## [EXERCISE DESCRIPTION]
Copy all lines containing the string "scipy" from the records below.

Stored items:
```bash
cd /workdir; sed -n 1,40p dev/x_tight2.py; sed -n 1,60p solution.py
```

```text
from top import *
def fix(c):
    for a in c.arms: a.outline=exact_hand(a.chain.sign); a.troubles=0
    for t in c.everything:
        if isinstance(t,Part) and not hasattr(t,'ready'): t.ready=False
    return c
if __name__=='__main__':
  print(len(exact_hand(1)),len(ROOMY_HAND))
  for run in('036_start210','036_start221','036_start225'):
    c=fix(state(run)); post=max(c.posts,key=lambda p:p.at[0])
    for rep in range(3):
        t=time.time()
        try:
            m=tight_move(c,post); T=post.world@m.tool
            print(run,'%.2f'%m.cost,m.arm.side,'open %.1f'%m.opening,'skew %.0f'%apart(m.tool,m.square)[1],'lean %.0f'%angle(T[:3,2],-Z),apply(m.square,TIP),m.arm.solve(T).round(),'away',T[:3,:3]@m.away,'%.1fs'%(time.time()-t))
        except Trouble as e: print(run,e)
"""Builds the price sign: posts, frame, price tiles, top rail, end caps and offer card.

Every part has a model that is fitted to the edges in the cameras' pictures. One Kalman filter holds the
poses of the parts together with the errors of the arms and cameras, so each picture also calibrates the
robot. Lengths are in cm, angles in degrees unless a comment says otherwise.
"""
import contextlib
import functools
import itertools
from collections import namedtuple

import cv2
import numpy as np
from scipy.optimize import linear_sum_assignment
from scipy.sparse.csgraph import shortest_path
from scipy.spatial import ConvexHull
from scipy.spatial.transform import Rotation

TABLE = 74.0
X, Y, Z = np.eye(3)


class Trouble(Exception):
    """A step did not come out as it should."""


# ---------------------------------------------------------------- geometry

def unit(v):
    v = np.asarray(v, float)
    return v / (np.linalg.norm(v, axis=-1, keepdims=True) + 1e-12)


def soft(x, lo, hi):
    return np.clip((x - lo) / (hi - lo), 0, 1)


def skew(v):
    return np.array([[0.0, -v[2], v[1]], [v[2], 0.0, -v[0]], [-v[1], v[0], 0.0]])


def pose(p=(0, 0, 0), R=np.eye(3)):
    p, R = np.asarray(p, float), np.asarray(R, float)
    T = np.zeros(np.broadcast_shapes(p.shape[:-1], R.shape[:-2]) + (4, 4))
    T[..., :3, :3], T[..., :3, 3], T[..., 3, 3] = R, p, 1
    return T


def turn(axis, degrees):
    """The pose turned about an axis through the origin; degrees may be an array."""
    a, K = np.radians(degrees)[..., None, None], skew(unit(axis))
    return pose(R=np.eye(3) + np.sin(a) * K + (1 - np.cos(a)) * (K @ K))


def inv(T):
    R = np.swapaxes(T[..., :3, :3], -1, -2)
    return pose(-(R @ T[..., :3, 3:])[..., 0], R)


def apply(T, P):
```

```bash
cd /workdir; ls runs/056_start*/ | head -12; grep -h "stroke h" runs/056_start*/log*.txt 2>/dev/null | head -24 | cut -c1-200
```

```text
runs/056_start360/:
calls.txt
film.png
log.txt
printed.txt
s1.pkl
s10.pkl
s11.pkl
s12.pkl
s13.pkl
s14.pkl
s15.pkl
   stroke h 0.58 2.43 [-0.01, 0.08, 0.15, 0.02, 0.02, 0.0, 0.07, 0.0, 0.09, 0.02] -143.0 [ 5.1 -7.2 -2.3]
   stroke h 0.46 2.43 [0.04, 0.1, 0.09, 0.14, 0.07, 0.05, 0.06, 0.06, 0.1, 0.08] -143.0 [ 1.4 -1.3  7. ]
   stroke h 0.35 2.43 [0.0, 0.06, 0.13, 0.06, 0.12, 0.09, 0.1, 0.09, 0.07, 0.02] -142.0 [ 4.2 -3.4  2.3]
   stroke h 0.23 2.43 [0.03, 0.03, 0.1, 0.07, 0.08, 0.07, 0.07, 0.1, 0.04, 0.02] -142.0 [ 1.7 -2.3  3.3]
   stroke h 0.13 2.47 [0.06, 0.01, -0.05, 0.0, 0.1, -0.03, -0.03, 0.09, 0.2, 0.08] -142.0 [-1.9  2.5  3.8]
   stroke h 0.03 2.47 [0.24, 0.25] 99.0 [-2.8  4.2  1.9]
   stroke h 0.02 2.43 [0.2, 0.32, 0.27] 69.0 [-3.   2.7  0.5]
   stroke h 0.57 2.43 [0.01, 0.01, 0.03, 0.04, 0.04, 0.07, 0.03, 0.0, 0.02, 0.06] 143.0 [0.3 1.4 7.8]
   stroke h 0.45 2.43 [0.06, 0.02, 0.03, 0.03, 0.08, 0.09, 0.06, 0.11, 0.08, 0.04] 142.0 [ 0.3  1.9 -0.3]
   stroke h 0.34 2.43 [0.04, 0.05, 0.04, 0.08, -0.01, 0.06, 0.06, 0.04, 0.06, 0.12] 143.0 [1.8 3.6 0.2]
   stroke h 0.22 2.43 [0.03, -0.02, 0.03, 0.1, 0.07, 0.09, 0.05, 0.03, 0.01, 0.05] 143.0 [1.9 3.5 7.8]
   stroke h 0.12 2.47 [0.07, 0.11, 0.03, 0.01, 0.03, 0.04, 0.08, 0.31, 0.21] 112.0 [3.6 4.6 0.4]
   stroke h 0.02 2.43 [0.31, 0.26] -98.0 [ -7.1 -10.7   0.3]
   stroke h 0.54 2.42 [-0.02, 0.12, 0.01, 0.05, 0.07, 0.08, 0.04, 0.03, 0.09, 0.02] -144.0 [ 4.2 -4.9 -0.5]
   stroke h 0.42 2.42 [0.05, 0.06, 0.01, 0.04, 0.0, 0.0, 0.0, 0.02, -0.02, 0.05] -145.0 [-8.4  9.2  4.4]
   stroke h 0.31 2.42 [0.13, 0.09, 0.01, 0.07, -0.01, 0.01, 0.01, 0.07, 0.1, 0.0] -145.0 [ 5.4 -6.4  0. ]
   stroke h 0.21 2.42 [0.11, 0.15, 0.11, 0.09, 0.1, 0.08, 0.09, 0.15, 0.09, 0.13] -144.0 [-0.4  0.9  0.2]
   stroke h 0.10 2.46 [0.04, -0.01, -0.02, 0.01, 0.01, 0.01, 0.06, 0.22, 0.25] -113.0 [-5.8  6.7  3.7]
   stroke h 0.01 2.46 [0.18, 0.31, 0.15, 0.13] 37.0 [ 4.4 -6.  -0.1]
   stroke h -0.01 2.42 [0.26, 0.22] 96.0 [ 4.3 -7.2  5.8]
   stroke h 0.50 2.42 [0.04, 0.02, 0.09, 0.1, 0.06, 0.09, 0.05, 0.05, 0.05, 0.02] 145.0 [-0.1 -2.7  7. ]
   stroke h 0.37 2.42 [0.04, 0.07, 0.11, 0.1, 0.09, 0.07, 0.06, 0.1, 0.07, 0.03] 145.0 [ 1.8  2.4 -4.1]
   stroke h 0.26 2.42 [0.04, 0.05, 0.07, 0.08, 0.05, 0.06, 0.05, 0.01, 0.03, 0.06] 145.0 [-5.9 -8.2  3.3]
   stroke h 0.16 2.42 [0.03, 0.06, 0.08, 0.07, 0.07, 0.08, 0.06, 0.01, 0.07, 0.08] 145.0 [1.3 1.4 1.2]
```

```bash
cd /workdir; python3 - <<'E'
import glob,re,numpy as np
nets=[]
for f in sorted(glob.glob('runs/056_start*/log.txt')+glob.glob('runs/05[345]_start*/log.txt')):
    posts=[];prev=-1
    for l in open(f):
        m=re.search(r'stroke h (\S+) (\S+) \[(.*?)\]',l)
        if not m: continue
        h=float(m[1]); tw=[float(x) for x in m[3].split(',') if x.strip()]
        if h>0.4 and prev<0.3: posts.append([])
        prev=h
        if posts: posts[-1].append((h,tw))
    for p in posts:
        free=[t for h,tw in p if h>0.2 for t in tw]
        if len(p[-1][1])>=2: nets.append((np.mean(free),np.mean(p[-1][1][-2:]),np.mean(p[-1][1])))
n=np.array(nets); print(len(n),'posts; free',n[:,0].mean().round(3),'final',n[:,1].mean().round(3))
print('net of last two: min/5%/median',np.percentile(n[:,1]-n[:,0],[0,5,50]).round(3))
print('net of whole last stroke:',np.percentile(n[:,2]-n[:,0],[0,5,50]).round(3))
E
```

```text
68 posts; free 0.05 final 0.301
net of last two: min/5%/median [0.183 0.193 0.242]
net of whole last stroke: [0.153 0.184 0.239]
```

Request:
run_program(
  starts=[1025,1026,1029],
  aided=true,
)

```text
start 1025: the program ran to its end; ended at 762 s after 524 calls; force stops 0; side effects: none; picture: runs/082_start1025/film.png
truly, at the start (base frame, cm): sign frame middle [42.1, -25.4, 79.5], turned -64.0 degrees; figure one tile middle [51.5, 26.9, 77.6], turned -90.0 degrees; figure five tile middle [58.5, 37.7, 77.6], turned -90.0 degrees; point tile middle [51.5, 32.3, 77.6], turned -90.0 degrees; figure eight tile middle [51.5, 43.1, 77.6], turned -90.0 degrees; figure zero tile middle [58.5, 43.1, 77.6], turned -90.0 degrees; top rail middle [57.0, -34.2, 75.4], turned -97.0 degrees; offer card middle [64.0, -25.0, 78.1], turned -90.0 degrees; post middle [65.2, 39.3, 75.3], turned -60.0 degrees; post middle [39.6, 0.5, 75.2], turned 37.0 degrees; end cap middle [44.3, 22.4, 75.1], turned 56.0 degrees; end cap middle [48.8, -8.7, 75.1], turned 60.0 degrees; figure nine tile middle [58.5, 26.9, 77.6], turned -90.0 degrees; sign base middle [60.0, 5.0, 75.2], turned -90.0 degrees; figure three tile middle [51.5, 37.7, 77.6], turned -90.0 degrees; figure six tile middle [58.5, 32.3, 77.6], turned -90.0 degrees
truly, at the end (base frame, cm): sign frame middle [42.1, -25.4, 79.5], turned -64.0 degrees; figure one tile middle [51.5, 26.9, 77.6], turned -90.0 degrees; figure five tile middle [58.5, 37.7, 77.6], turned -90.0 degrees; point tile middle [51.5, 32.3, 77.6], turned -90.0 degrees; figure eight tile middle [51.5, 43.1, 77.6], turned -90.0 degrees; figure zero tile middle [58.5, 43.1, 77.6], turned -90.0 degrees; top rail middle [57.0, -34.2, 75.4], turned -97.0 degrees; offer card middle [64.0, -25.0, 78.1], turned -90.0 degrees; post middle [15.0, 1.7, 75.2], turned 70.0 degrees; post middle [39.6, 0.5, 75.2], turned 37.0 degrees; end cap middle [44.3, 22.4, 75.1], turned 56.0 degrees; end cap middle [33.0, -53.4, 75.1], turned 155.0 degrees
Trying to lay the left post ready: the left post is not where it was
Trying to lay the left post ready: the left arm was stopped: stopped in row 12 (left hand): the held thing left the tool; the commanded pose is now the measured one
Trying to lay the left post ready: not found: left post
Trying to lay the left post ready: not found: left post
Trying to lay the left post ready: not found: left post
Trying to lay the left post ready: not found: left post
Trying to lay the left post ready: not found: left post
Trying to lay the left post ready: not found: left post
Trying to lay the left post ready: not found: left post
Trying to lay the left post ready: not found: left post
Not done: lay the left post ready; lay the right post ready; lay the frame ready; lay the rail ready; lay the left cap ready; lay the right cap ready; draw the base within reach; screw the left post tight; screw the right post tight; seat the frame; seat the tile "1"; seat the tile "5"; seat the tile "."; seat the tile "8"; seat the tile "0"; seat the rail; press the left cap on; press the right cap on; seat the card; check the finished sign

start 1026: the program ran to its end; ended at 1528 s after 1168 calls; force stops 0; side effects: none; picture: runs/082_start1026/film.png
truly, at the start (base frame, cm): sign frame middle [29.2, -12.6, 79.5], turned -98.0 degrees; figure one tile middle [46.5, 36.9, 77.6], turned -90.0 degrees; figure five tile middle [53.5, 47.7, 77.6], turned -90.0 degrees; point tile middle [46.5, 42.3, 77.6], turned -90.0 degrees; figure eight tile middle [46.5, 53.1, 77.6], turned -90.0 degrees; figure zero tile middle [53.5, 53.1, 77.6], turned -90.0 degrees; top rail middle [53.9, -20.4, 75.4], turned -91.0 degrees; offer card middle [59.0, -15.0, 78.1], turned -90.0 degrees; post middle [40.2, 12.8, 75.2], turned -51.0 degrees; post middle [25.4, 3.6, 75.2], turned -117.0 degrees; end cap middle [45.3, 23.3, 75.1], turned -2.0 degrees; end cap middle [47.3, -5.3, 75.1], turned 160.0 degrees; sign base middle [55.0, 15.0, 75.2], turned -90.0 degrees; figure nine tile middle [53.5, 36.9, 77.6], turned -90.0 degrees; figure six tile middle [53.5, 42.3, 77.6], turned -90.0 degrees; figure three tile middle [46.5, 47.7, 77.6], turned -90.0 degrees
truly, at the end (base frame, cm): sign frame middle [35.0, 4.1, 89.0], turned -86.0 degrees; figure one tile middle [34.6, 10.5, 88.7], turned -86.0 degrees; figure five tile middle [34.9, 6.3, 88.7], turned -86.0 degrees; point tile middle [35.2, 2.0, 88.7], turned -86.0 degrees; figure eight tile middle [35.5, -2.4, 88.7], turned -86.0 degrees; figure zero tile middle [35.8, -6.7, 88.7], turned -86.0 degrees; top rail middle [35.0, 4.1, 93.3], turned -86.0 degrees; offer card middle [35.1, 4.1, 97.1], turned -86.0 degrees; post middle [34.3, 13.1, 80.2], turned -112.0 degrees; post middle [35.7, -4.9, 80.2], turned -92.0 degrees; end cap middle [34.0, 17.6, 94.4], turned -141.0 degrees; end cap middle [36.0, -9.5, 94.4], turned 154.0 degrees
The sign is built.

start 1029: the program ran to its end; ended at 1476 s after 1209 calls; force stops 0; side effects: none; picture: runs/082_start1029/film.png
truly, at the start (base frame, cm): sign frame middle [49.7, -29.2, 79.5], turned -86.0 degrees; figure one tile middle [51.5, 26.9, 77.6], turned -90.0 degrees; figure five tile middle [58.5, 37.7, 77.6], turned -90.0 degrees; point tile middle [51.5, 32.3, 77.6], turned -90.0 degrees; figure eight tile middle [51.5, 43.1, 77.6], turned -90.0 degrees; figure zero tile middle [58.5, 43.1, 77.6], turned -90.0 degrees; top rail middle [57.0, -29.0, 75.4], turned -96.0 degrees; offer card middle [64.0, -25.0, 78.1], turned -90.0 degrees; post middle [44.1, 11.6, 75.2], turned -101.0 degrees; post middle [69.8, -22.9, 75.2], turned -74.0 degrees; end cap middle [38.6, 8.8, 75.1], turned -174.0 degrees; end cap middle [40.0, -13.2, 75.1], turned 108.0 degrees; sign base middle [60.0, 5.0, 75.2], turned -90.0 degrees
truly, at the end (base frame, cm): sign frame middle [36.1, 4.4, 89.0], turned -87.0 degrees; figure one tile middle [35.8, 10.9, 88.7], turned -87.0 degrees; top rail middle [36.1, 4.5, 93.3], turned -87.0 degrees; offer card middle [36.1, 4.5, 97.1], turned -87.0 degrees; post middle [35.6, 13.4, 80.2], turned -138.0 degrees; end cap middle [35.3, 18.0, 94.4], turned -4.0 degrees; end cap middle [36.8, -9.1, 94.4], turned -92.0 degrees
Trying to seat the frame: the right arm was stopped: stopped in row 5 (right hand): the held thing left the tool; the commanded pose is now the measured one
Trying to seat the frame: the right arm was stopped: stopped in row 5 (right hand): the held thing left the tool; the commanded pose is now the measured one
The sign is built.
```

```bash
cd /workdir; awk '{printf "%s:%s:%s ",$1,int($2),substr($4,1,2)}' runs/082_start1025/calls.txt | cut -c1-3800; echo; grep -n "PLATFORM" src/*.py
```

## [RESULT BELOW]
from scipy.optimize import linear_sum_assignment
from scipy.sparse.csgraph import shortest_path
from scipy.spatial import ConvexHull
from scipy.spatial.transform import Rotation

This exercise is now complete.